Safran in China: the advantages of training

The CFM training center in Chengdu (a 50/50 Safran/GE joint-venture) completes the Group’s network in China, boosts its credibility there and showcases Safran expertise.

The CFM training center in Chengdu recently welcomed its 10,000th trainee, and hosted the first borescope inspection competition (‘borescope inspections' involve inspecting engines with micro-cameras) this September. This CAAC (Civil Aviation Administration of China) competition will allow participating Chinese airlines to benchmark their technicians' expertise. And the venue was no coincidence: it mirrors the trust that Safran has earned with its Chinese partners.

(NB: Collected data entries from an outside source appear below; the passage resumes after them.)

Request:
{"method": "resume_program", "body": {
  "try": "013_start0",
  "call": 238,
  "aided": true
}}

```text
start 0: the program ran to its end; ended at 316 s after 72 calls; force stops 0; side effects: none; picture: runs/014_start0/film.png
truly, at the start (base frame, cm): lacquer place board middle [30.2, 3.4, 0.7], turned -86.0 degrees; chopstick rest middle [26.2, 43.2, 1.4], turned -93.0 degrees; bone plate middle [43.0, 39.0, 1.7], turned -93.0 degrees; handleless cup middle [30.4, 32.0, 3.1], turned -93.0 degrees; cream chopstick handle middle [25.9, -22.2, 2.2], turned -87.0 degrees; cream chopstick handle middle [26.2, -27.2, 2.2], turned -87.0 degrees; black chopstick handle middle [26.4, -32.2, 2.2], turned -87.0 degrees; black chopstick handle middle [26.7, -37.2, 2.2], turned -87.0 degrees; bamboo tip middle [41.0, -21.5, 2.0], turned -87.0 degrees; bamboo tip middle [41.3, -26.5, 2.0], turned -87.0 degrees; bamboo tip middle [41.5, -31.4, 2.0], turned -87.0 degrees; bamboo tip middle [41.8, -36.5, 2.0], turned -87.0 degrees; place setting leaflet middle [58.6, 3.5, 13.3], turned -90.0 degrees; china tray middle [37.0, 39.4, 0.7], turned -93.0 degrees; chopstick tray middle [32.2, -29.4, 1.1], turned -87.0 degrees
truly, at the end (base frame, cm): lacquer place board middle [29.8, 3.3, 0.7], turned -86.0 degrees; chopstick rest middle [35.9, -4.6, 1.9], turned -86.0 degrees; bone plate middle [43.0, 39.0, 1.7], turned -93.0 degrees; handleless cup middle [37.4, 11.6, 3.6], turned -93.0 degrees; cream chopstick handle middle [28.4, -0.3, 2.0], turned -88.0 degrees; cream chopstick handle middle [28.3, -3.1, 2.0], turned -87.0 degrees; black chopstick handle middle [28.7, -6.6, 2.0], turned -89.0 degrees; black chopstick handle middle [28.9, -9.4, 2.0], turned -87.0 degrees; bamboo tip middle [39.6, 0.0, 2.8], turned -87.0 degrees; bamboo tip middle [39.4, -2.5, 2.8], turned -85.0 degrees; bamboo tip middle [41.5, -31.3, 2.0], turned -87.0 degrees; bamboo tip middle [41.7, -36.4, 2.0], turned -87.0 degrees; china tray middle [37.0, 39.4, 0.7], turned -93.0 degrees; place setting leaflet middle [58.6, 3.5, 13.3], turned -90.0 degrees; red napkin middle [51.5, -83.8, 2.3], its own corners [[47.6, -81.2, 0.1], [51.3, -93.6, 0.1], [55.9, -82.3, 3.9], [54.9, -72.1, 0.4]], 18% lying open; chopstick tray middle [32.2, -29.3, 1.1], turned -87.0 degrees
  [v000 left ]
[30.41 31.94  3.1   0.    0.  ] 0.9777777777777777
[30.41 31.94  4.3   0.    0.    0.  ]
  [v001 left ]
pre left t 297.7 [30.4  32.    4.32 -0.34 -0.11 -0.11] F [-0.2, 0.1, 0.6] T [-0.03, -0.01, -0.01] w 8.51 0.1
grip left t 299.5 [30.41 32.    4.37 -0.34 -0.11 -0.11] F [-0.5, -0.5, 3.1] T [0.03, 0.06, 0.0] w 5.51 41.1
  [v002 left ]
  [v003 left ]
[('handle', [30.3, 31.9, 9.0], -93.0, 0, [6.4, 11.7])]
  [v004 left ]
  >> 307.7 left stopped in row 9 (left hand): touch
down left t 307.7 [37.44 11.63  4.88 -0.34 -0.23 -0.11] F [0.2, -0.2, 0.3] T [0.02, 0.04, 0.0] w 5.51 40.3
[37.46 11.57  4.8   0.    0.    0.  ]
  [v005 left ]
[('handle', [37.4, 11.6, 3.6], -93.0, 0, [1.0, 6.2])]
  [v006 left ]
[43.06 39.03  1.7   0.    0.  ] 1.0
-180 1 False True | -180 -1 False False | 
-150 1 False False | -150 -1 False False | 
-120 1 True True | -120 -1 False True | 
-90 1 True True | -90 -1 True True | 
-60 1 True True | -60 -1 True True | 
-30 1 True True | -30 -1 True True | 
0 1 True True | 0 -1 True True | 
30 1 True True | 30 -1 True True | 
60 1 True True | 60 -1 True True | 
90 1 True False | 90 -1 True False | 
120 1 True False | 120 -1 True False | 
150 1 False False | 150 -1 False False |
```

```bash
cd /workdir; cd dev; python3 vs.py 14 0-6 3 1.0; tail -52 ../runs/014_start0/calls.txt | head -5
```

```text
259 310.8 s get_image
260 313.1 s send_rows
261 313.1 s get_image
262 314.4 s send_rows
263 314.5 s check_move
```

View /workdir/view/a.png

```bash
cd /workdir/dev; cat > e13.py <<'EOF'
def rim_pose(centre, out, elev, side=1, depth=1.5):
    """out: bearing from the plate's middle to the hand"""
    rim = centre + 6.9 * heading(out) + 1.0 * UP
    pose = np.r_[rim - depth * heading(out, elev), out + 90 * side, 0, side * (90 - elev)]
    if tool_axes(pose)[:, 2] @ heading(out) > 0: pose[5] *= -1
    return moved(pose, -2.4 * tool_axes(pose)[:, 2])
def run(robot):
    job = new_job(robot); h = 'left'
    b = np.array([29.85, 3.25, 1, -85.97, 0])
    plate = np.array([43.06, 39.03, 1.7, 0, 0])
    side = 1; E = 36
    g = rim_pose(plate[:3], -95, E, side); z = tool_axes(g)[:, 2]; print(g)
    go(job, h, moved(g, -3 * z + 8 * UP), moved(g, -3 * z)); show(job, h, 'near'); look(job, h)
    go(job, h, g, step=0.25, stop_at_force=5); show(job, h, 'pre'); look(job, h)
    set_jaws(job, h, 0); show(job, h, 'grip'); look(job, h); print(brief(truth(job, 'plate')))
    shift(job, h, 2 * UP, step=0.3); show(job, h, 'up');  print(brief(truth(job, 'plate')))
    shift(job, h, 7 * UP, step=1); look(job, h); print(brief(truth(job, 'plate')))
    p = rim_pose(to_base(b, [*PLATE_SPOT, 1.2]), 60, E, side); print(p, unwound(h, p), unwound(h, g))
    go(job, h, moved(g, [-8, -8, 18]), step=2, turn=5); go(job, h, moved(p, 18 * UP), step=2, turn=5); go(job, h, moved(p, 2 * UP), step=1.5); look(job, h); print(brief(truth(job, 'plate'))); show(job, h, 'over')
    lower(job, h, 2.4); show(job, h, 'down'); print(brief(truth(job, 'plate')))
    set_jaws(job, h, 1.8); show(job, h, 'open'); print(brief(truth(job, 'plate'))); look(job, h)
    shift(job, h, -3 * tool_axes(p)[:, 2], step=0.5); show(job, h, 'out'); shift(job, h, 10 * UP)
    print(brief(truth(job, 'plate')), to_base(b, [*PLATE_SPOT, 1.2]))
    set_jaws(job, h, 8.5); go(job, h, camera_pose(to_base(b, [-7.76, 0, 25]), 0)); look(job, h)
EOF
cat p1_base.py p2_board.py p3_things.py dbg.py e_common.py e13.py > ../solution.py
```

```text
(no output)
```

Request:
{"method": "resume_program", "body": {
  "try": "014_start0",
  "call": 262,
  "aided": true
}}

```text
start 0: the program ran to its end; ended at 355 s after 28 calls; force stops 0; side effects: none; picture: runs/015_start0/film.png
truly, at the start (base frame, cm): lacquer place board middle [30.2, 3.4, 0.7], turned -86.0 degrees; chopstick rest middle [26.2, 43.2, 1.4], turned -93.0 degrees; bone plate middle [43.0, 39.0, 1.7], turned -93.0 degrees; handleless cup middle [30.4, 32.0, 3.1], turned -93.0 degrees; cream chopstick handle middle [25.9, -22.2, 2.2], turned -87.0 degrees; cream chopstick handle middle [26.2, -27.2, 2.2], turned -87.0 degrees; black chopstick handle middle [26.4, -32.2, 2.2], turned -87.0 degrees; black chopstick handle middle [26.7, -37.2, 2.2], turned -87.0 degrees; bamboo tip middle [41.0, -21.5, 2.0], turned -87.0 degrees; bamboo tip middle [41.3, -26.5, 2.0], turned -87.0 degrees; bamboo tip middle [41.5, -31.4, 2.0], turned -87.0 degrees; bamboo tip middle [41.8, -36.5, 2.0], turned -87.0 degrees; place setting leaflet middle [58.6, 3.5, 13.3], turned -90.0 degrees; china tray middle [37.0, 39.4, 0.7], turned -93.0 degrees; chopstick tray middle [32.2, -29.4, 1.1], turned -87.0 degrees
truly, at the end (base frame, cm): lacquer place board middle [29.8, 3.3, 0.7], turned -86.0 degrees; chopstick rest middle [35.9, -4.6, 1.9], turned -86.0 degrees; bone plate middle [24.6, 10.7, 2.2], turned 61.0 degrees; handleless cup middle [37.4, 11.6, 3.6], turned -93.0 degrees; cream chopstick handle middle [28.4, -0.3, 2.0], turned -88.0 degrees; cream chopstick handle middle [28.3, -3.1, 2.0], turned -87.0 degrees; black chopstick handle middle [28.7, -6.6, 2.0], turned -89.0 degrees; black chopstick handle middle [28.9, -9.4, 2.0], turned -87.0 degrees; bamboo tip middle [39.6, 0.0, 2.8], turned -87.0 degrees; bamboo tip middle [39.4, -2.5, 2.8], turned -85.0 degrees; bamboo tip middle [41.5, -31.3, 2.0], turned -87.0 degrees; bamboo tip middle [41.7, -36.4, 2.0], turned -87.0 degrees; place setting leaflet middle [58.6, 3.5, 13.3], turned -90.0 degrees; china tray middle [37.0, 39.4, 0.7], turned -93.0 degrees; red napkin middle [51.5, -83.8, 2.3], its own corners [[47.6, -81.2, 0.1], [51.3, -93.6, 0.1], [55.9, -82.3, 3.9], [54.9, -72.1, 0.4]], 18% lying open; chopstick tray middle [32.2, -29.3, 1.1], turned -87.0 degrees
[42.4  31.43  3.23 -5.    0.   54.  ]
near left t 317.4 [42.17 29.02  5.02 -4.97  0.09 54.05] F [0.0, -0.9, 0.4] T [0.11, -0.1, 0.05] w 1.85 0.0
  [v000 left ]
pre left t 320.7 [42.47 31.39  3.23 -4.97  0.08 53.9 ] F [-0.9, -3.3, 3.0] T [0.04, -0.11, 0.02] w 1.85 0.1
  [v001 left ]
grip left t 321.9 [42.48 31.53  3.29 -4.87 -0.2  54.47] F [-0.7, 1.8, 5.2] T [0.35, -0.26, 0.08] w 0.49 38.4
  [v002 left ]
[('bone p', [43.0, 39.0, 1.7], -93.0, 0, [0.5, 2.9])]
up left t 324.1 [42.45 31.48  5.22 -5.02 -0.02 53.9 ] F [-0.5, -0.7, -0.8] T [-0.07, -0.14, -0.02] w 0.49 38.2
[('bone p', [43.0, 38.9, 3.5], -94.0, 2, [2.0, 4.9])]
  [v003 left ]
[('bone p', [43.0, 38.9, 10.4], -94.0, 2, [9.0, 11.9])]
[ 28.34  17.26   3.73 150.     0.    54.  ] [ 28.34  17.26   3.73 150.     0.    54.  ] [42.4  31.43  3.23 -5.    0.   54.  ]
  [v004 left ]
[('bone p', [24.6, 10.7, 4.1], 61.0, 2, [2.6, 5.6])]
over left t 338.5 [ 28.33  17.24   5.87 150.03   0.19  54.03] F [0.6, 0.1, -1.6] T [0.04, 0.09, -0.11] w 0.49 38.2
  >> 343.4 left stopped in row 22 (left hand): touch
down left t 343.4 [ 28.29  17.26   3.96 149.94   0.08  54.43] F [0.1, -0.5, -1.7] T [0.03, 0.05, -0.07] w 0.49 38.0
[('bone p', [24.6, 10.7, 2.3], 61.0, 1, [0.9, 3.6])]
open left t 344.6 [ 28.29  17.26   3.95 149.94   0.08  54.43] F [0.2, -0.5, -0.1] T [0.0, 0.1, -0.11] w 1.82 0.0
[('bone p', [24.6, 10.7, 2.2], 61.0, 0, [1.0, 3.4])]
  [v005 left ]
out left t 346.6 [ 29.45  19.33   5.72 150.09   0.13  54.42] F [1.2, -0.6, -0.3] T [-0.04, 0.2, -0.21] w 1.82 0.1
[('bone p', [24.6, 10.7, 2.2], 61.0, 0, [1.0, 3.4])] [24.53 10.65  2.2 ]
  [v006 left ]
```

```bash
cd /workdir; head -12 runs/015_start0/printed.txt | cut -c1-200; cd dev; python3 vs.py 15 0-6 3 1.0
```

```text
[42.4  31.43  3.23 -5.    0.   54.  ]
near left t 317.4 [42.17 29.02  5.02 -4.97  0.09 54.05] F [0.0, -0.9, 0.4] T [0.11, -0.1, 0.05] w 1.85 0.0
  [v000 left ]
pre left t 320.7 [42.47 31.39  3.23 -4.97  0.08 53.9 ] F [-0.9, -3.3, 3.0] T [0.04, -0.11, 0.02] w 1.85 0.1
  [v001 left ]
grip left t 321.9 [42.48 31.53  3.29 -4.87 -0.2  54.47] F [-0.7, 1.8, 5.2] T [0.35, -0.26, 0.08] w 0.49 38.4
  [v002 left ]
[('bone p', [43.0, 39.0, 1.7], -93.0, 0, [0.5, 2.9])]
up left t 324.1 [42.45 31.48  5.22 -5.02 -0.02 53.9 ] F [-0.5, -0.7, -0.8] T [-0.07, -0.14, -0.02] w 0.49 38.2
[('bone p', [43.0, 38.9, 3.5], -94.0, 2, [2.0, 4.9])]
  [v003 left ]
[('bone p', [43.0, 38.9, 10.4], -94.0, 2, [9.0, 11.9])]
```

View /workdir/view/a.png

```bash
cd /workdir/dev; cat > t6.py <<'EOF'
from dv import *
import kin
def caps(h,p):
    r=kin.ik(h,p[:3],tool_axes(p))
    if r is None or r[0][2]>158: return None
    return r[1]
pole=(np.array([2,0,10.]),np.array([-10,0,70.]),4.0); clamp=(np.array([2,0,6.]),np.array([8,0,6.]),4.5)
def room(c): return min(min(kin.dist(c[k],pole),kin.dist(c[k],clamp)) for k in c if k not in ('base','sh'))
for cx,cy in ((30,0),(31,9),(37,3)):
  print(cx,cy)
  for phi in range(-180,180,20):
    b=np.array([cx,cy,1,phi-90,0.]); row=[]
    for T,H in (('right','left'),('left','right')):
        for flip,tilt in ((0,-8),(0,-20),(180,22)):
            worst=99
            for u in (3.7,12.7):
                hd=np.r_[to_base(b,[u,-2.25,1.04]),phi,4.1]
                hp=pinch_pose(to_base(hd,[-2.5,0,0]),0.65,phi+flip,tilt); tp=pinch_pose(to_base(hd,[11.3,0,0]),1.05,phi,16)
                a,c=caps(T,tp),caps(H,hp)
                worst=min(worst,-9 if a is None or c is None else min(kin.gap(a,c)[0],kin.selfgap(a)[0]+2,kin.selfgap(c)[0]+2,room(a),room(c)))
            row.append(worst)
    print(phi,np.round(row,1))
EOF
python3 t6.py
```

This center has four full-time instructors and trains Chinese airline technicians and supervisors year round. The courses last five days on average and include two days in workshops. It has established an outstanding reputation and the CAFUC (Civil Aviation Flight University of China) uses it as a showcase (besides overseeing it). Several prominent politicians, and celebrities including actor Jackie Chan and even Miss World have visited the team!

A training center in China
This rocketing success was not easy to imagine back in the early 1990s, when Safran started training staff from Chinese airlines that used CFM56 engines to power their aircraft. Flying trainees to training centers in Cincinnati (USA) or Montereau (France) proved impractical, and the travel costs and language barriers soon prompted companies to send managers rather than operational staff. That in turn led to the decision to open a training center in China. Talks began in 1992, the parties reached an agreement in 1994, and the training center opened in November 1996. CFM seconded the general manager and chief instructor until 2001, when local employees replaced them.

A stepping stone for the long term
"Chengdu is our third CFM training center worldwide, and it is bolstering Safran's strategy in China on two fronts," explains Snecma (Safran) China Operations General Manager Olivier Laroche. "First of all, our Chinese partners want us to establish a local presence for the long run. This is a very down-to-earth sign that we are serious about doing exactly that. Now that we have reassured them of that, it will help us to sell engines, because now they know they will get quality maintenance services. The other big advantage is that this center has slashed training costs – in France and China."

The Chengdu training center completes the Group's CFM operation in China, which encompasses a sales team, airport-based technical crews, spare engine rental services, a spare parts shop, a repair center and a customer support center available 24/7. All these advantages should place Safran among the first companies to enjoy the expected rapid growth in air transport in this part of the world.